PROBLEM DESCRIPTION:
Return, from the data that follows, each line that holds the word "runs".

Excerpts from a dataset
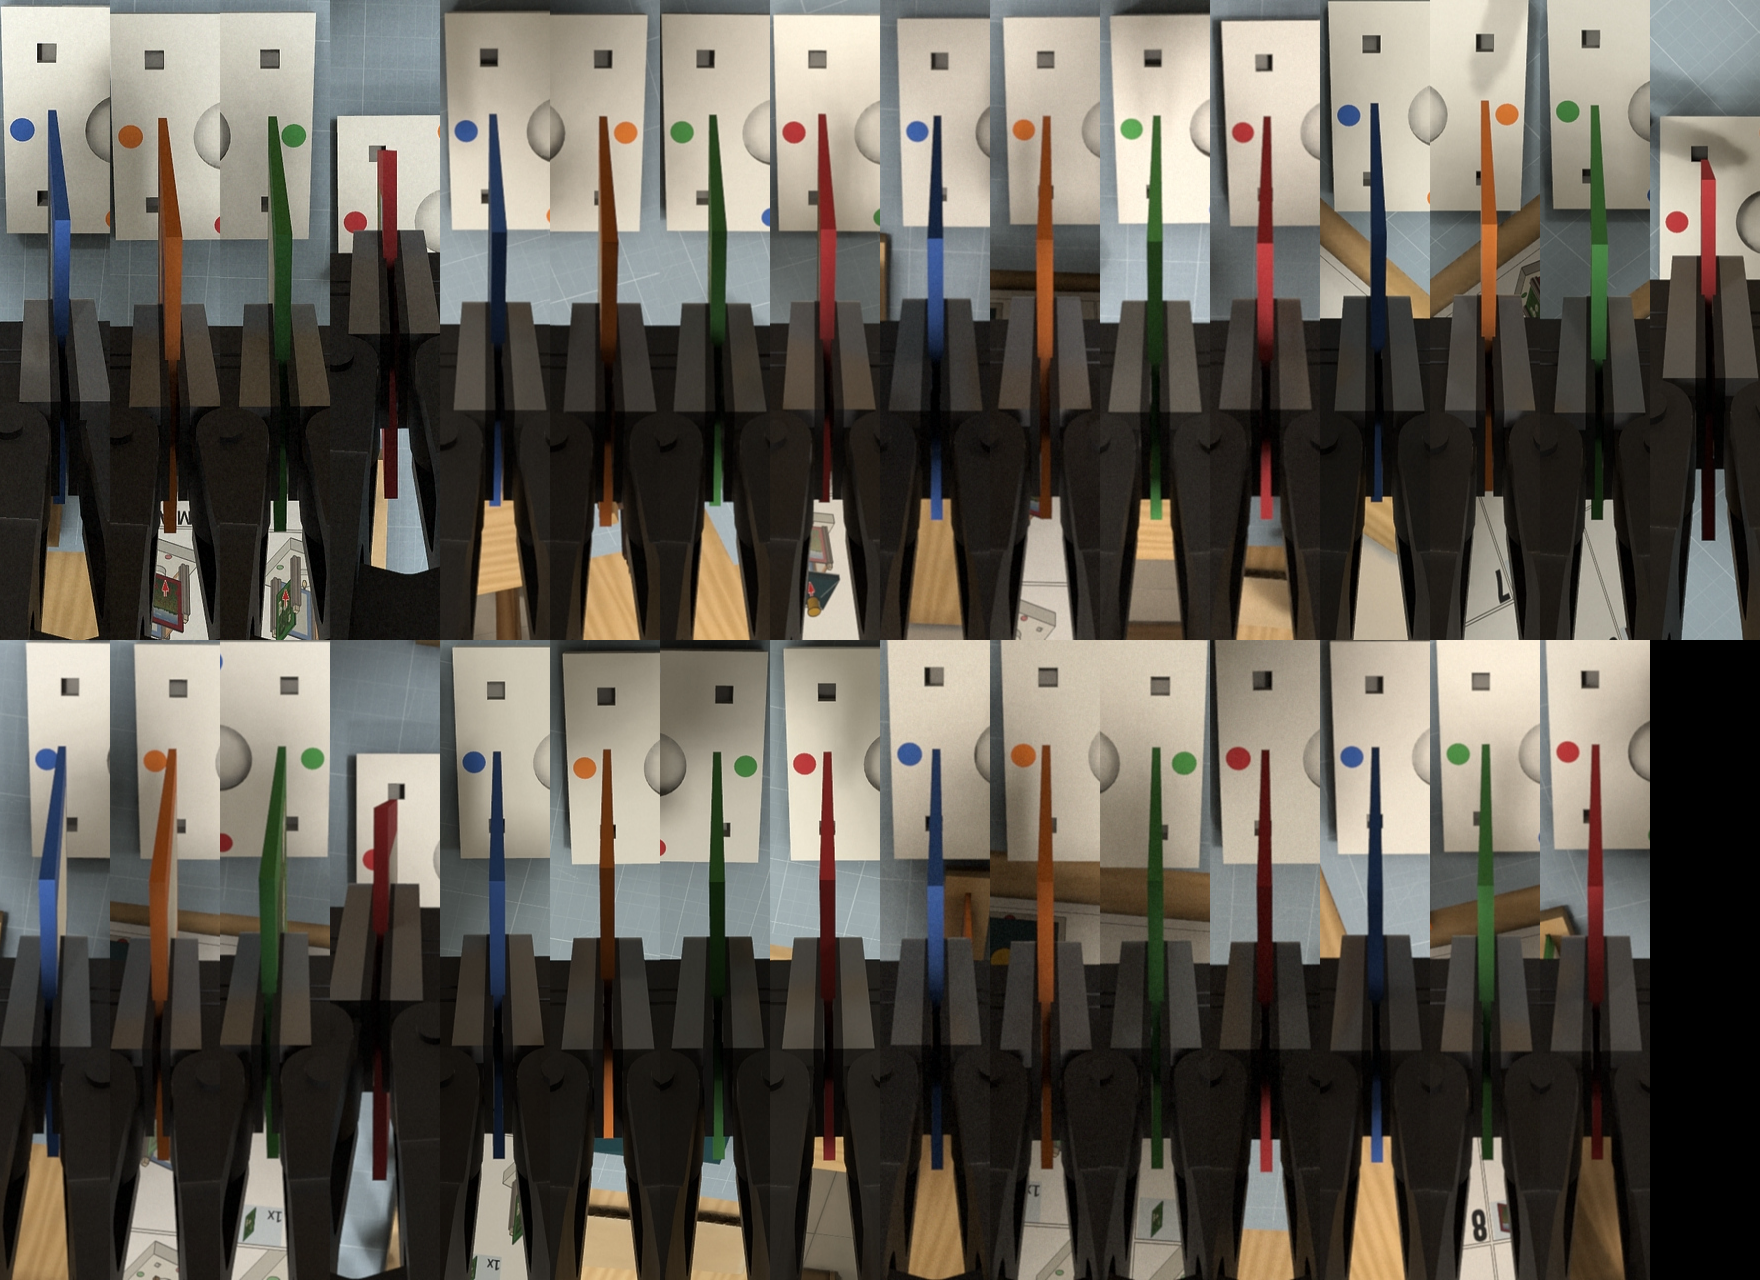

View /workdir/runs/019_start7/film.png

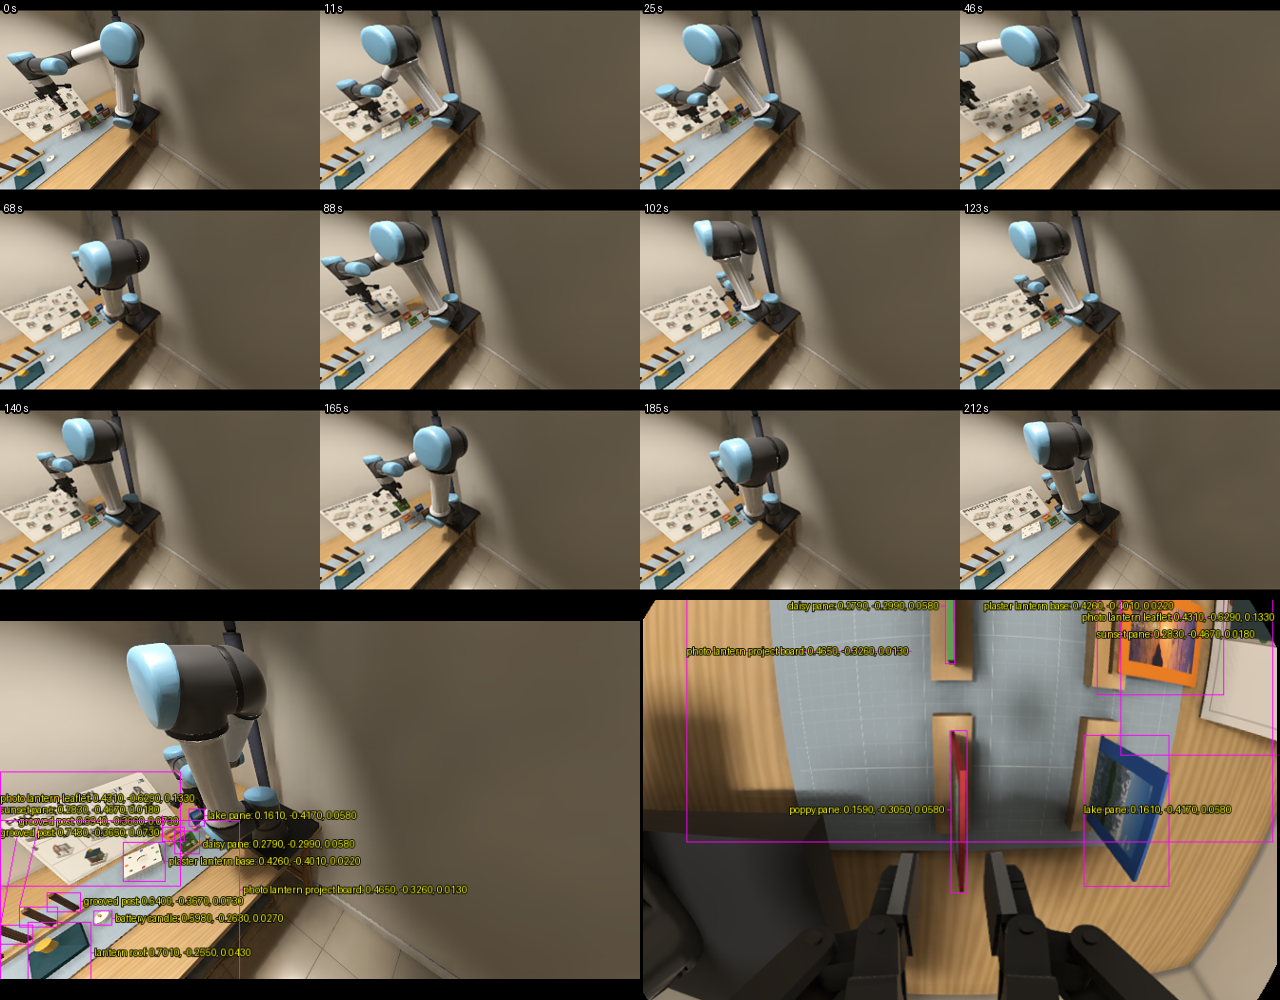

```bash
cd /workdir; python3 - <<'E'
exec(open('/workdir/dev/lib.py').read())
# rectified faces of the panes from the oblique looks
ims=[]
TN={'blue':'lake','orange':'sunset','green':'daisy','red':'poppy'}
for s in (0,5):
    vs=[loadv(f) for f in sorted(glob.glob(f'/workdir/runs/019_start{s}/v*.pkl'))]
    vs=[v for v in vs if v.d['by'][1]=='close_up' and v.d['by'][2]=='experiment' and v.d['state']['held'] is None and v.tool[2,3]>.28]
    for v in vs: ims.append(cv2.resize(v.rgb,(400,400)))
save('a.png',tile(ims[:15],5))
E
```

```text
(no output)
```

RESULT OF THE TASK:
View /workdir/runs/019_start7/film.png
    vs=[loadv(f) for f in sorted(glob.glob(f'/workdir/runs/019_start{s}/v*.pkl'))]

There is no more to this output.